I’m also not angry at those who knowingly did this after news of the leak came to light. (And word gets around among VCE students about how many of them knew this.) The ATAR is, after all, a grading system; we are pitted against each other and we are constantly reminded that we must do everything we can to get to the top. The very nature of VCE teaches us to be individualistic and opportunistic; It’s no surprise that when an opportunity to gain an advantage presents itself, students take it.
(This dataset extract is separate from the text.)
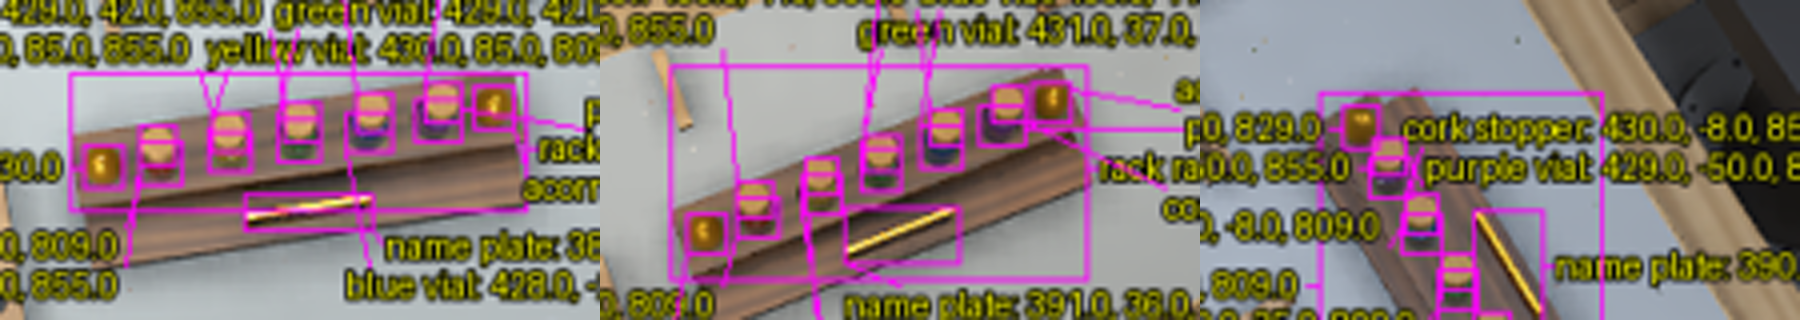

Instead, I feel frustrated with how this was handled. Frankly, it doesn’t make sense that after the questions were leaked, they weren’t completely rewritten and only superficial changes were made. Especially since the error was discovered in October. In one of my subjects, Legal Studies, the only change made to the exam was to the names of the people in the scenarios. In the specialist mathematics exam, the numbers, but not the question itself, were changed. While we students have spent months preparing for these assessments, it does not seem right that a few questions cannot be rewritten to preserve the integrity of the exams.

Not to mention another key aspect of this mismanagement; the nebulous message that surrounded him. Students, but also teachers, heard about the issue not from the VCAA, but from the media. The Minister for Education has announced a review of this mess, but at the moment, in the midst of VCE, we do not know the extent of the problem, nor how we will be affected; everything seems to continue to unfold in a cloud of rumors and misinformation. While we should be focusing on the exams we still have left, confusion puts even more obstacles between us and our goals.